The Trillion Dollar War

(1)
Now that the estimated cost of the Iraq war has been certified, by the nonpartisan Congressional Budget Office, to exceed one trillion dollars, many people are enjoying reminding each other how Paul Wolfowitz had confidently declared that the war would pay for itself.

Except, of course, he never said that. Or not quite that.

What he actually said was that Iraq’s oil revenue would pay for Iraq’s reconstruction.

There’s a lot of money to pay for this that doesn’t have to be U.S. taxpayer money, and it starts with the assets of the Iraqi people…and on a rough recollection, the oil revenues of that country could bring between $50 and $100 billion over the course of the next two or three years…We’re dealing with a country that can really finance its own reconstruction, and relatively soon.

If you stopped to think about it, the words that were put into Wolfowitz’s mouth never really made any sense. Because no one — not even in Bush’s administration — would ever have suggested that the U.S. was just going to grab Iraqi oil revenue, and use it to pay for the costs of the war.

Still, that never stopped the story from being widely repeated over the years.

(2)
It is a truism that one trillion dollars is a sum that is extremely hard for ordinary folks to wrap their heads around. So here’s a helpful little calculation to bring home the size of the amount.
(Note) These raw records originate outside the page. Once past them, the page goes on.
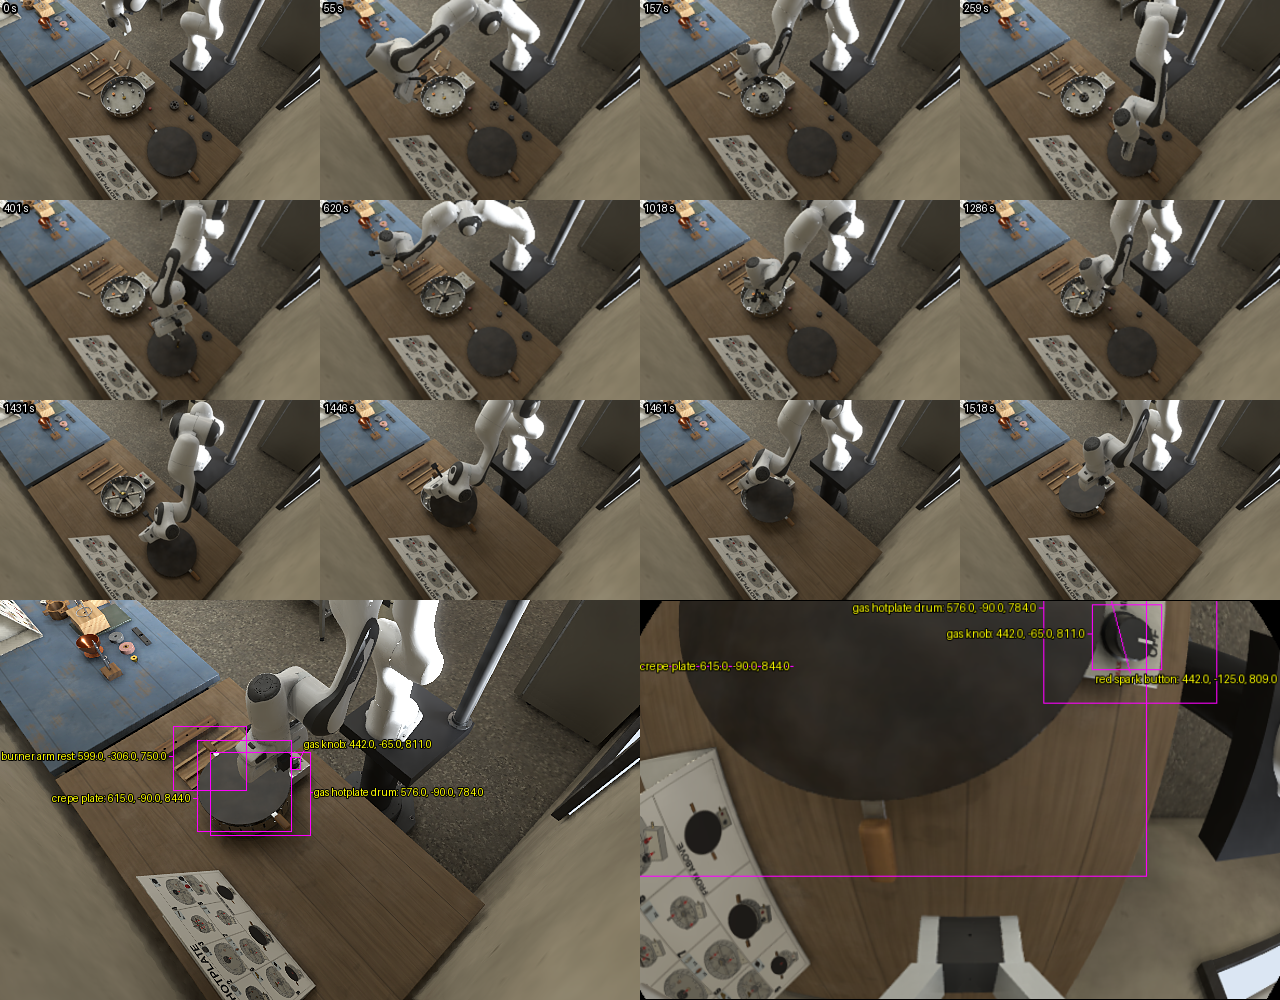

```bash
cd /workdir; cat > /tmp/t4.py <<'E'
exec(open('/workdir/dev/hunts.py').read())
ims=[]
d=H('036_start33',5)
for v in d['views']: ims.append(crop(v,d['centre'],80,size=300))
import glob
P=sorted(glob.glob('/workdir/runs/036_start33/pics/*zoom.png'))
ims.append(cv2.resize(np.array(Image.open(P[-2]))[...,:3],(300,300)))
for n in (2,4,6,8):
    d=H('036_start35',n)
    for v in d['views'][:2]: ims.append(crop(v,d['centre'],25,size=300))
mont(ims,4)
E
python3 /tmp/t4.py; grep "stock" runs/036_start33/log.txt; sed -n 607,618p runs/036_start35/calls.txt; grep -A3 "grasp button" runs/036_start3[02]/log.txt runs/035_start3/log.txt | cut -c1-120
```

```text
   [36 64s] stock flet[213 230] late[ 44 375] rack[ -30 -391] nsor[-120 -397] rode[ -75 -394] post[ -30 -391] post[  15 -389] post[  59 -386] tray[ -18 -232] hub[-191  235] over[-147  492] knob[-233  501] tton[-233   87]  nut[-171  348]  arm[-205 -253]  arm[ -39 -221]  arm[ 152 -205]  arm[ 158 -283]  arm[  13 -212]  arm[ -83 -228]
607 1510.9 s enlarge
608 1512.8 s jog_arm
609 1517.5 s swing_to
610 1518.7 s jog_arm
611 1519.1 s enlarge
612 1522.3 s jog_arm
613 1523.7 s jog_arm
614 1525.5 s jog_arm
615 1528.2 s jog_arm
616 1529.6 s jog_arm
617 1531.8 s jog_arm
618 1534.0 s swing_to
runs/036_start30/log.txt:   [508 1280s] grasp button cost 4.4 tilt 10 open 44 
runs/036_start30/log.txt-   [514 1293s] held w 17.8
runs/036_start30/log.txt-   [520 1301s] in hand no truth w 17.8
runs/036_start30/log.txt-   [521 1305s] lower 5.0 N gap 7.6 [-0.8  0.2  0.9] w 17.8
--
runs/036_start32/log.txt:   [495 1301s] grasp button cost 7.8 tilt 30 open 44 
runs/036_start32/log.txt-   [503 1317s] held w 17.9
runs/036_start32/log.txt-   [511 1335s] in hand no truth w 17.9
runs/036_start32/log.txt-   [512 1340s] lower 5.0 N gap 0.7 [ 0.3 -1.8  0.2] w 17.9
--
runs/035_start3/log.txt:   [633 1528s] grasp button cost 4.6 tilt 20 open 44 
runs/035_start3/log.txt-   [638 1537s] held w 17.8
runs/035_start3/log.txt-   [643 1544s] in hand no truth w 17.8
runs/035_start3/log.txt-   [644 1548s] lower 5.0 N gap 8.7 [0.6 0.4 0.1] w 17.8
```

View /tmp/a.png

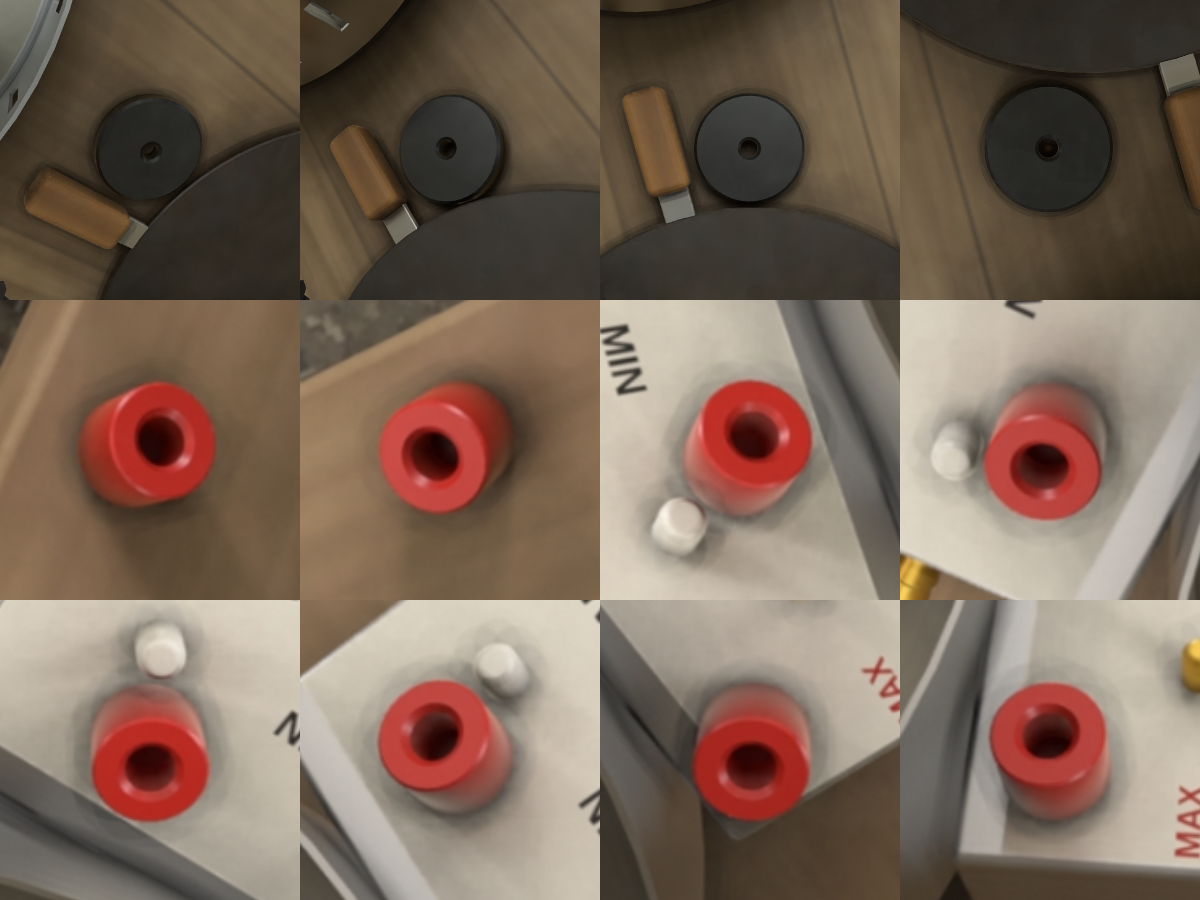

If you were to take one trillion dollars and divide it among the families of the 3659 American soldiers who have died in Iraq so far, each family would get $273 million.

It’s a heck of a bloody lot of millions.

Comments

  1. cristian says:

    So here’s a helpful little calculation…

    I guess an other way to look at it, from only and pure financial point of view, is the fact that the average family’s share of the national debt has increased with about $10,000. As if each and every American family went to the bank and borrowed 10 thousand… what was that for, again?